First, differentiate the entire equation with respect to \( x \):
\(\frac{d}{dx}(x^2 + y^2 + \sin y) = \frac{d}{dx}(4)\)
Using the chain rule, we get:
\(2x + 2y\frac{dy}{dx} + \cos y\frac{dy}{dx} = 0\)
Rearrange to solve for \(\frac{dy}{dx}\):
\(2y\frac{dy}{dx} + \cos y\frac{dy}{dx} = -2x\)
\(\frac{dy}{dx}(2y + \cos y) = -2x\)
\(\frac{dy}{dx} = \frac{-2x}{2y + \cos y}\)

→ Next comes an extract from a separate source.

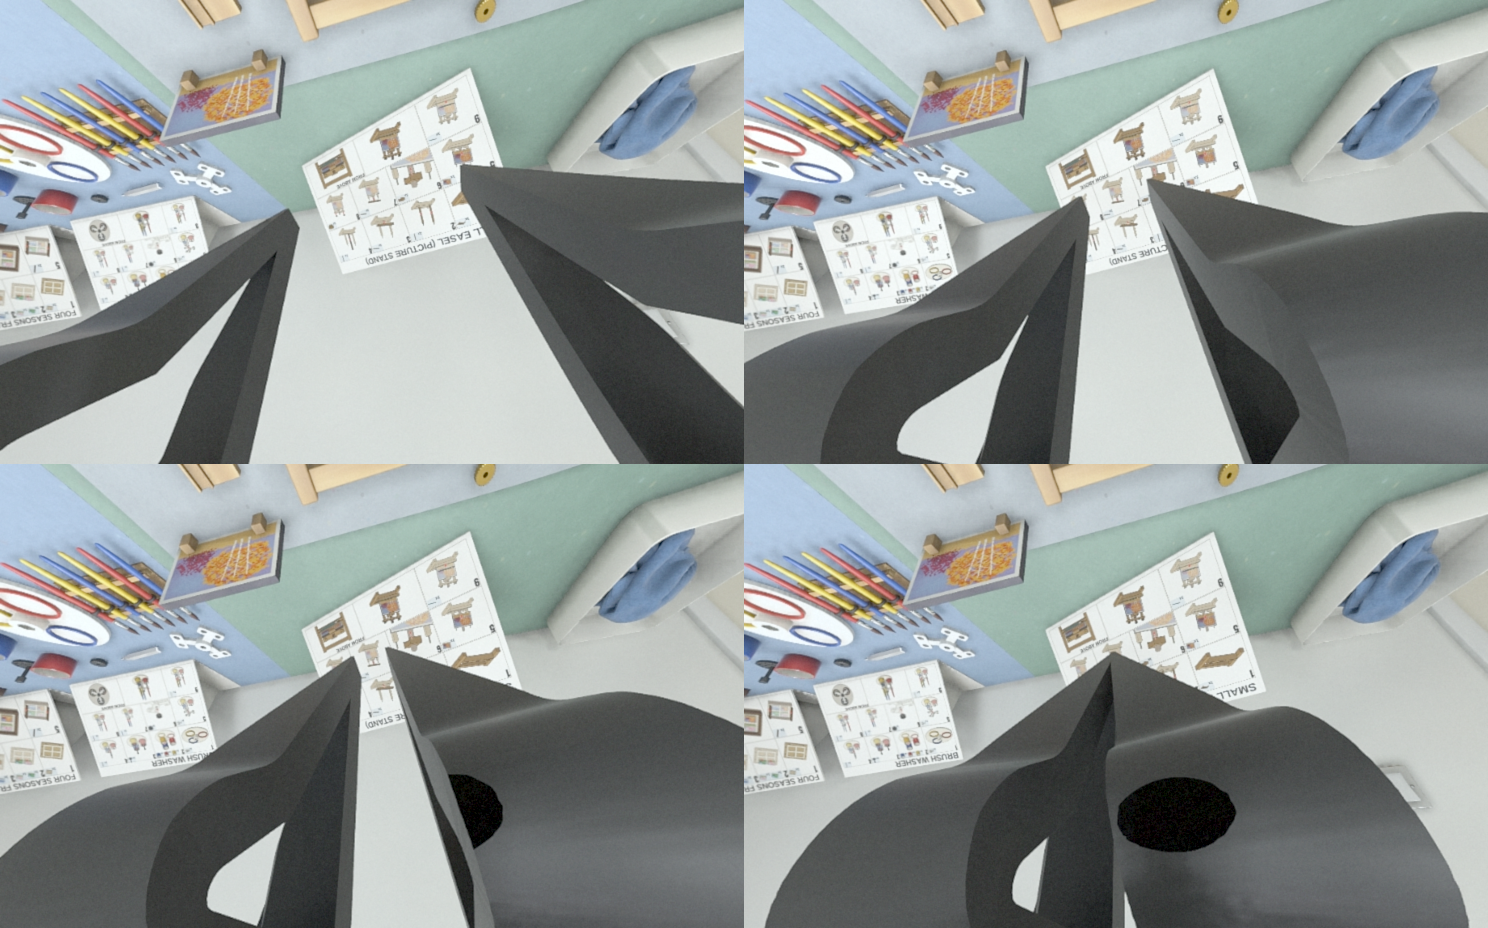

Next, we compute the second derivative. Differentiate \(\frac{dy}{dx}\) with respect to \( x \):
\(\frac{d}{dx}\left(\frac{-2x}{2y + \cos y}\right)\)
Using the quotient rule, \(\frac{d}{dx}\left(\frac{u}{v}\right) = \frac{vu' - uv'}{v^2}\), let:
\(u = -2x\), \(v = 2y + \cos y\)
\(u' = -2\)
\(v' = 2\frac{dy}{dx} - \sin y\frac{dy}{dx}\)
Then,
\(\frac{d^2y}{dx^2} = \frac{(2y + \cos y)(-2) - (-2x)(2\frac{dy}{dx} - \sin y\frac{dy}{dx})}{(2y + \cos y)^2}\)
Substitute \(\frac{dy}{dx} = \frac{-2x}{2y + \cos y}\) into this expression:
\(\frac{d^2y}{dx^2} = \frac{(2y + \cos y)(-2) - (-2x)\left(2\left(\frac{-2x}{2y+\cos y}\right) - \sin y\left(\frac{-2x}{2y+\cos y}\right)\right)}{(2y+\cos y)^2}\)
Now, find the values at \( x = -2 \). Plug in \( x = -2 \) into the original equation to solve for \( y \):
\((-2)^2 + y^2 + \sin y = 4\)
\(4 + y^2 + \sin y = 4\)
\(y^2 + \sin y = 0\)
If \( y = 0 \), then \(\sin y = 0\) and the equation holds: \(0^2 + \sin 0 = 0\).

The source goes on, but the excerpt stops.